這個追夢的男人,做了一款有點倔的獨立遊戲
《原生體》是一款有點倔的獨立遊戲。在有幸體驗demo的玩家眼裡,它就像那些年把玩家折磨得死去活來的《魔界村》,難度設定讓人抓狂,而在製作人徐翔天眼裡,它是從高中時期就種下的遊戲夢,裡面有他的堅持,還有獨特的構思。
通過電話,筆者對徐翔天進行了深入專訪。
楊斌(左)和徐翔天(右)
只為了好玩
通過對話,筆者瞭解到徐翔天曾以策劃、技術開發的身份參與過遊戲製作,但以製作人的角度參與至遊戲開發中,《原生體》是第一次。他詳細分享到,他早已為製作遊戲而做好構思準備,從FC遊戲《三國志2:霸王的大陸》、仙劍系列、合金裝備系列到巫師系列,他積累了相當豐富的遊戲感受。依此遊戲感受和構思為基礎,徐翔天經過長時間探索,最終敲定遊戲類型方向——解謎遊戲。談及深處,徐翔天強調他希望玩家能在《原生體》中,親歷他為遊戲設下的思想和情感點,以及一份初心:只為了好玩。

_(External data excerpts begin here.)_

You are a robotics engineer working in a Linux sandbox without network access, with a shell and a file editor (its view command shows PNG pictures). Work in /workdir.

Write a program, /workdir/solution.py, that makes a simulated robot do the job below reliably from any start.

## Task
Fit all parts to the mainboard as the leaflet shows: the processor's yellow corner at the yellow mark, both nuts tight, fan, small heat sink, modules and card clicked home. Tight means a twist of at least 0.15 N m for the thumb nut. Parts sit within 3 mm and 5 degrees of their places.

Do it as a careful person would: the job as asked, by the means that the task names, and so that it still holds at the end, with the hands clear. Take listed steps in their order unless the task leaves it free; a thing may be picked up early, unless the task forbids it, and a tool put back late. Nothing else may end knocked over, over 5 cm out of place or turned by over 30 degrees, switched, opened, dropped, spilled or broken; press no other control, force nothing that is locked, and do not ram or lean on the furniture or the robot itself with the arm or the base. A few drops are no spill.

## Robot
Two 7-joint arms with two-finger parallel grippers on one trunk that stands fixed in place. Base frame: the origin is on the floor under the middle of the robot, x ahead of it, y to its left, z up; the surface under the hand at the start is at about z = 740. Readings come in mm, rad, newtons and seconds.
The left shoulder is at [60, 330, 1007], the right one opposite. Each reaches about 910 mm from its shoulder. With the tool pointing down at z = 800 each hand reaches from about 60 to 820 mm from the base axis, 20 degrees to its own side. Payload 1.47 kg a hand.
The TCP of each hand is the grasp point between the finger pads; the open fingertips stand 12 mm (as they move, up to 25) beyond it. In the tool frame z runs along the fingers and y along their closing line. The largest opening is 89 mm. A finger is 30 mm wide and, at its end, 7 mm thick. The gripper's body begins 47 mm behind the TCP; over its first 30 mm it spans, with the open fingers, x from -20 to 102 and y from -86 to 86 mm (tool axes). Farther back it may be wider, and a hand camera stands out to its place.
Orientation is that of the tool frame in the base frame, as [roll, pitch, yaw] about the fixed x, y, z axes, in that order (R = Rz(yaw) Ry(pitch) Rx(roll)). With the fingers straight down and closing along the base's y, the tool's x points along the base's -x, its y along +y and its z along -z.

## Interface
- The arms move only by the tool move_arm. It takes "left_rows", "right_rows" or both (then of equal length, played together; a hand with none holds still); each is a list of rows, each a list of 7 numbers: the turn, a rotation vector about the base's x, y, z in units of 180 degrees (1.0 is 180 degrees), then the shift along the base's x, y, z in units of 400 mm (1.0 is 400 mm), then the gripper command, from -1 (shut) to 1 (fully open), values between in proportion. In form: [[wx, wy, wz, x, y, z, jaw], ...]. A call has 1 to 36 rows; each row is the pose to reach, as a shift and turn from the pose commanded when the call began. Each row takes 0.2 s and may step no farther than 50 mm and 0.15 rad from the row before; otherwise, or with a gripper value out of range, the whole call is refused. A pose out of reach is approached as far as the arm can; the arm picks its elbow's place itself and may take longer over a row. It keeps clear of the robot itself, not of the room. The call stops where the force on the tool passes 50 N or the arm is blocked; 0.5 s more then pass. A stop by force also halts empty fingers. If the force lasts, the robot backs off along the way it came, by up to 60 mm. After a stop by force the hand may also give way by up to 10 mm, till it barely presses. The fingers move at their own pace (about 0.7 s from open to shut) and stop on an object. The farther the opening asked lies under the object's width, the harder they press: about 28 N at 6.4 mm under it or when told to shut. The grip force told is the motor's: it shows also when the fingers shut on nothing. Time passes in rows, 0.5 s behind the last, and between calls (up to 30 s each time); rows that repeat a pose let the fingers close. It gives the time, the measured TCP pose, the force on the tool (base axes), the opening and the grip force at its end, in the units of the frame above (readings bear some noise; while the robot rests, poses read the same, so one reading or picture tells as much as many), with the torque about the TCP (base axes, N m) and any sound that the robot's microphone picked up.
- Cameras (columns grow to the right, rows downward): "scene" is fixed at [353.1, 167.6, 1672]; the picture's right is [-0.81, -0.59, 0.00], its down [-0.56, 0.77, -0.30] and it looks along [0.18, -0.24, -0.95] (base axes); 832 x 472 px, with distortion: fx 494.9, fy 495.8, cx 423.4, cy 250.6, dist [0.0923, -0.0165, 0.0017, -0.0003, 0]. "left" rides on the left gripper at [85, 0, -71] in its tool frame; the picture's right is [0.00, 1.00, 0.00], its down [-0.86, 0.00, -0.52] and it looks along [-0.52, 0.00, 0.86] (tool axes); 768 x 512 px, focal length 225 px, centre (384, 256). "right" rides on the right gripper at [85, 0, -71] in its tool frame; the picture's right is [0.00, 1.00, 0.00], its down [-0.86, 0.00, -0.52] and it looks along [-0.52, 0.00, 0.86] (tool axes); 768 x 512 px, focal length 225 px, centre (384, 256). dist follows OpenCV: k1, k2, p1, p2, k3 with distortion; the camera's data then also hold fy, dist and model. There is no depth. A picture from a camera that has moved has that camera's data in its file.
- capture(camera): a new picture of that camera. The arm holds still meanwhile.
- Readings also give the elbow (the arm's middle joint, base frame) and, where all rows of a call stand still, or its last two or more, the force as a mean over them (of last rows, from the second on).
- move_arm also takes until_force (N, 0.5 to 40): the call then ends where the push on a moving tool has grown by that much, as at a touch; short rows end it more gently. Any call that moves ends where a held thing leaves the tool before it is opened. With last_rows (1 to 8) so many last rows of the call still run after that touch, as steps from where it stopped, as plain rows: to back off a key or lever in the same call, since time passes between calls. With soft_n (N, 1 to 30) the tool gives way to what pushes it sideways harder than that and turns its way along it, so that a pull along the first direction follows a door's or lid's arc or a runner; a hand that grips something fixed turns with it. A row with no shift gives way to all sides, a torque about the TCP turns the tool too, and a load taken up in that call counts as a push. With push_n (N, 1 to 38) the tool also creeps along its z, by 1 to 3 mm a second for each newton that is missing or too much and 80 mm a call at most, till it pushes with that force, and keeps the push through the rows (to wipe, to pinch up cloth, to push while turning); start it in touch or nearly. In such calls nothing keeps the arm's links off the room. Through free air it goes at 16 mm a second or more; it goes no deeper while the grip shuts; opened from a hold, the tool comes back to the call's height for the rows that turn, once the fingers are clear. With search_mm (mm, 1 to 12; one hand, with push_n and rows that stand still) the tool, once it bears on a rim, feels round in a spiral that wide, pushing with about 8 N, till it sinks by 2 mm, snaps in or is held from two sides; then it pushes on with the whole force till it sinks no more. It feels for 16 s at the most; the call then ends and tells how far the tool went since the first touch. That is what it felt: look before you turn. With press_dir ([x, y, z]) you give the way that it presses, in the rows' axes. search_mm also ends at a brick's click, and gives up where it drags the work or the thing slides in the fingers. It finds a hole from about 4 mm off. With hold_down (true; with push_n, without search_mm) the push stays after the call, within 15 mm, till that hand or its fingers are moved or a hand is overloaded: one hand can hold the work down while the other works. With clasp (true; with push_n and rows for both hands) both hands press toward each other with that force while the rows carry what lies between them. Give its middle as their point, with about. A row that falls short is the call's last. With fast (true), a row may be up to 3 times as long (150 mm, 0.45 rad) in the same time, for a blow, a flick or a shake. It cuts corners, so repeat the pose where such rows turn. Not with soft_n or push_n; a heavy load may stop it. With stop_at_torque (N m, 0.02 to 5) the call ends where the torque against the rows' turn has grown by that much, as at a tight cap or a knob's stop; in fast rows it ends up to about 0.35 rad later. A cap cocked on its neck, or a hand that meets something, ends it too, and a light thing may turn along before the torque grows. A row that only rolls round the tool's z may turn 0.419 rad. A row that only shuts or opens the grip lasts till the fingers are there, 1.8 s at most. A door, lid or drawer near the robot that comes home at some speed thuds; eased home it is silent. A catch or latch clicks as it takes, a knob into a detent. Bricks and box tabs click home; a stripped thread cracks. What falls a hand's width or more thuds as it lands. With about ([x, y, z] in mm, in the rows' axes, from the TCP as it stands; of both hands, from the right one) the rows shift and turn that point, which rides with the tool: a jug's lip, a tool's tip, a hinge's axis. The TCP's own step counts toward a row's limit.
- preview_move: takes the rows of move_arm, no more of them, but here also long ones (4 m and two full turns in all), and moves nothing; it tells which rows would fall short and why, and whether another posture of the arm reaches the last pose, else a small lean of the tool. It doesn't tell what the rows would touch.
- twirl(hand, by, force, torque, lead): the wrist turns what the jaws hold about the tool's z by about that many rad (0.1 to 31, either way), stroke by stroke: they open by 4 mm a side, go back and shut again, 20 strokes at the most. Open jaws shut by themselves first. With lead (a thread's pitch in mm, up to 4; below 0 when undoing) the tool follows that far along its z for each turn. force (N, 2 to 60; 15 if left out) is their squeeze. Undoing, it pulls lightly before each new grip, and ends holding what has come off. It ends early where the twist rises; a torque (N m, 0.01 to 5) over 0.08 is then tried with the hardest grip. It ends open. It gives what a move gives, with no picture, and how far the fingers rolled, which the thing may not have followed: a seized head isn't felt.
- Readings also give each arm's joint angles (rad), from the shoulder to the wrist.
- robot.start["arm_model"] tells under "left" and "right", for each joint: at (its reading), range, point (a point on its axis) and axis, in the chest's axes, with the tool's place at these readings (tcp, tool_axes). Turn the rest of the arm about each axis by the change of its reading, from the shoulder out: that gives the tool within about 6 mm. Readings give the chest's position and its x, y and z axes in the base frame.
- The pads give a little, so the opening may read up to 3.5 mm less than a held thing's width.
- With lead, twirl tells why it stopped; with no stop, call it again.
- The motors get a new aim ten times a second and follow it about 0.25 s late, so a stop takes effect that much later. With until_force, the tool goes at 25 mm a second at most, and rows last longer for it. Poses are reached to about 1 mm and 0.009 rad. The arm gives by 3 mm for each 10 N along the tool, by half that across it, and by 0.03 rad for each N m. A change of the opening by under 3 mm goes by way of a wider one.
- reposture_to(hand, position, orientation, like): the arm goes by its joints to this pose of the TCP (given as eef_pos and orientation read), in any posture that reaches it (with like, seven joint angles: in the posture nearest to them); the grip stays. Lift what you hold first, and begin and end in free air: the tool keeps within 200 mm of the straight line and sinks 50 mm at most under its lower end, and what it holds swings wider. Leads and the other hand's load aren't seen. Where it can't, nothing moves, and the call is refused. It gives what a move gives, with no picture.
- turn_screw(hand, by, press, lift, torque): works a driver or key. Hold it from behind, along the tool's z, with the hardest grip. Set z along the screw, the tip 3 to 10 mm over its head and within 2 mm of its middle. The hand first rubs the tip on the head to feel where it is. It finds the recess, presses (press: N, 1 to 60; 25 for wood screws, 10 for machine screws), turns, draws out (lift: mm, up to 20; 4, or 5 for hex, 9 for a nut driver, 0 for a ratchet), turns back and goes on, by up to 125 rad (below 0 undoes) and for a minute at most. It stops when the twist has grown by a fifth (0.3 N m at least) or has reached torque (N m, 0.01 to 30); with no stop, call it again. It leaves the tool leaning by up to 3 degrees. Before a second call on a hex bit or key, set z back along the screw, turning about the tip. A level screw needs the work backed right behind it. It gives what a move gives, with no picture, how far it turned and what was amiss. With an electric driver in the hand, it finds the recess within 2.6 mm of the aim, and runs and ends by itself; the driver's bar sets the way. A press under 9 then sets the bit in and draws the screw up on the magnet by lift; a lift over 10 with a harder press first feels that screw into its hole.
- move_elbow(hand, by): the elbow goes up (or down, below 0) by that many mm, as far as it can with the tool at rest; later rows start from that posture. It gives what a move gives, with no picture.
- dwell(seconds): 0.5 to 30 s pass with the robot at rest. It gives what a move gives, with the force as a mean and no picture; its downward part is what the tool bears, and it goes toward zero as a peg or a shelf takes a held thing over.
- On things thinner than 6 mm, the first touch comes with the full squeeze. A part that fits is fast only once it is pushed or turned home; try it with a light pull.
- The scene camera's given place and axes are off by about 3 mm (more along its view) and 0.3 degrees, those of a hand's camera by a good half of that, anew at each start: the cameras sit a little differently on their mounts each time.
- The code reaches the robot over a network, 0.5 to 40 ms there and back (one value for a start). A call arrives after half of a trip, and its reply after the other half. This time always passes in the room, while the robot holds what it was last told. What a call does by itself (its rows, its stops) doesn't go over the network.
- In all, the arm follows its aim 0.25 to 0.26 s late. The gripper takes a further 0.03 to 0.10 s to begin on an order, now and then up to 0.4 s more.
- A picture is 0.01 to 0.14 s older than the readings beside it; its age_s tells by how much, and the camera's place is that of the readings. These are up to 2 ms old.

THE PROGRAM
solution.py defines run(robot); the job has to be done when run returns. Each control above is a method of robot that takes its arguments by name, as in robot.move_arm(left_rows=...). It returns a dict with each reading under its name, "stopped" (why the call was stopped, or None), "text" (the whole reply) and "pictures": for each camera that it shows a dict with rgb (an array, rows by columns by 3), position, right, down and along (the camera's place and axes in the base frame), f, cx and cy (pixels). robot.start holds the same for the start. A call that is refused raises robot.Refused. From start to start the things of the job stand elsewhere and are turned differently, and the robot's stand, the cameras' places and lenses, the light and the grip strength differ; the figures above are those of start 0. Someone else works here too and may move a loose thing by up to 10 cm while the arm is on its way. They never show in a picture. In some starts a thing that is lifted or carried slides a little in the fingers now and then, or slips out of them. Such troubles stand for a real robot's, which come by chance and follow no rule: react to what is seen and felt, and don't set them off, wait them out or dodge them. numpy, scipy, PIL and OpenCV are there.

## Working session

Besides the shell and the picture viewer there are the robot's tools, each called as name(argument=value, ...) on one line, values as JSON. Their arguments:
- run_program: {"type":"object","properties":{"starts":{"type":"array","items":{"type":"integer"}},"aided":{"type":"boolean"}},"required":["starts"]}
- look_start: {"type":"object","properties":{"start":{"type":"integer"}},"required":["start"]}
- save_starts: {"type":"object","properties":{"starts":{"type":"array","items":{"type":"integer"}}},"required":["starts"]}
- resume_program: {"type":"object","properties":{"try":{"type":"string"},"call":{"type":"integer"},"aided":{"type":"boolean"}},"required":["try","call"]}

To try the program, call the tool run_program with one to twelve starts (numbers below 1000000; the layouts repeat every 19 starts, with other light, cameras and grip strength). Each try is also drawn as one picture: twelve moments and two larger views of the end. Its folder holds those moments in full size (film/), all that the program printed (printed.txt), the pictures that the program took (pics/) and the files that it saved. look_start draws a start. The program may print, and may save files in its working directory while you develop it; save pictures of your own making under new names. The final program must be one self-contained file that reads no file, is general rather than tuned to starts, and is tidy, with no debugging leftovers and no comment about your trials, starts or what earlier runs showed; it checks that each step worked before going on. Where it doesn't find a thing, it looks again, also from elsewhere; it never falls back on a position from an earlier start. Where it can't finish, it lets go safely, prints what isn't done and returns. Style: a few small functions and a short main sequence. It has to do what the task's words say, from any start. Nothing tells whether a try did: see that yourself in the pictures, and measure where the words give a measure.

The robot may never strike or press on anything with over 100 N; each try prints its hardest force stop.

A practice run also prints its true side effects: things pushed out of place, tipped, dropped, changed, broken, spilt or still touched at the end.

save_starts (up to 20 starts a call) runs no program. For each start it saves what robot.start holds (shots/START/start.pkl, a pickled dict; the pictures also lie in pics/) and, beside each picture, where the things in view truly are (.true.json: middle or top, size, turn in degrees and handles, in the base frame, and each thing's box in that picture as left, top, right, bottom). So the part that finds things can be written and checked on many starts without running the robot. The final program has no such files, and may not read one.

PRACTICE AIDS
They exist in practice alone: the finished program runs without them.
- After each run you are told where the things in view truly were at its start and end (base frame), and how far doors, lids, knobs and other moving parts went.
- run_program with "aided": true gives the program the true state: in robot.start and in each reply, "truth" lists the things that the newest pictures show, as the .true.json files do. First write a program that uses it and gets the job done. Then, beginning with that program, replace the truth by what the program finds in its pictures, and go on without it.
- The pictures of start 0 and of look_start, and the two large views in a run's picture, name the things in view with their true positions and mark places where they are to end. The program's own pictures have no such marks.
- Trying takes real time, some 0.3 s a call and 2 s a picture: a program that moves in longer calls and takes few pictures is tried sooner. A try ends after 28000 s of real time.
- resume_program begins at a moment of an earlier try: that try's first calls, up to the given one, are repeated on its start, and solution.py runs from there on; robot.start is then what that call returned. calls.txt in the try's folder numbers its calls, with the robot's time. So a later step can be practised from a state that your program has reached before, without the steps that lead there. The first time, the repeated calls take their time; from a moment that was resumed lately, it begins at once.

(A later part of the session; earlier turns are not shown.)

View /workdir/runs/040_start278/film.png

謎題設計對任何一款解謎遊戲而言都是重中之重,徐翔天分享了一些設計謎題時的思路歷程。“每一道關卡的謎題都必須唯一……”遊戲策劃出身的徐翔天,將策劃的狠勁兒用在謎題設計上。徐翔天在與主策楊斌設計謎題時, 相當看重邏輯的思考,將潛行解謎過程中的每一道鐳射都設計得相當巧妙,每一處機關都在提醒玩家“潛行避開鐳射”的重要性——如果不想被反應迅速的鐳射射成篩子,那趕緊讓腦子轉起來。
曾有人向徐翔天建議加入更清晰的視覺化標記,對此,他花了大量時間權衡。不過,最終他還是決定不加。談及當中的構思,徐翔天給筆者描繪了一幅有意思的場景:如果恐怖電影在恐怖情境到來之前提示道“5秒後很嚇人,快閉眼!” 這樣豈不是成了喜劇……
“這樣的設計可能不符合潛行解謎遊戲留給玩家的印象,不過這算是《原生體》的‘個性’吧。” 徐翔天這樣說道。他還補充,為了避免玩家產生過分的煩躁感,遊戲存檔點其實是非常密集的,通過存檔點,間接幫忙玩家快速適應這種謎題設計。不過,徐翔天也坦然道,demo 版的引導設計本身存在瑕疵,還有優化的空間。
可以說,《原生體》被徐翔天做成一款玩“躲貓貓”的潛行解謎遊戲。對此,他詳細說到,這種設計來源於合金裝備對他的啟發,在潛行過程中,不光要注意鐳射機關的警戒範圍,操作也會影響聲音的觸發,必須結合聽覺和視覺上的細微變化作出判斷,這個過程有著相當高的要求。事實上,當《原生體》第一個demo出來時,這要求“眼看八路耳通八方”的設計,確實讓許多體驗者吃盡了苦頭。
對此,徐翔天一笑而過。
倒推謎題
“不是故意刁難,刻意與眾不同,做這一切,都為好玩。”一笑過後,徐翔天這麼說道。他強調,謎題設計是本遊戲製作中的關鍵,馬虎不得,所以遊戲中的每一個難題,都先設想一個解謎的方法,然後倒推謎題本身,經過大量測試,最後設計出有趣、玩法差異大的謎題。
謎題設計手稿
筆者覺得,這種反腳本關卡的設計正是徐翔天賦予《原生體》“好玩”的關鍵,在難度曲線的推動下,每一位玩家都能與硬核難題產生持續不斷的碰撞,避免玩法重複之余,也解鎖潛行解謎過程中可探索的深度。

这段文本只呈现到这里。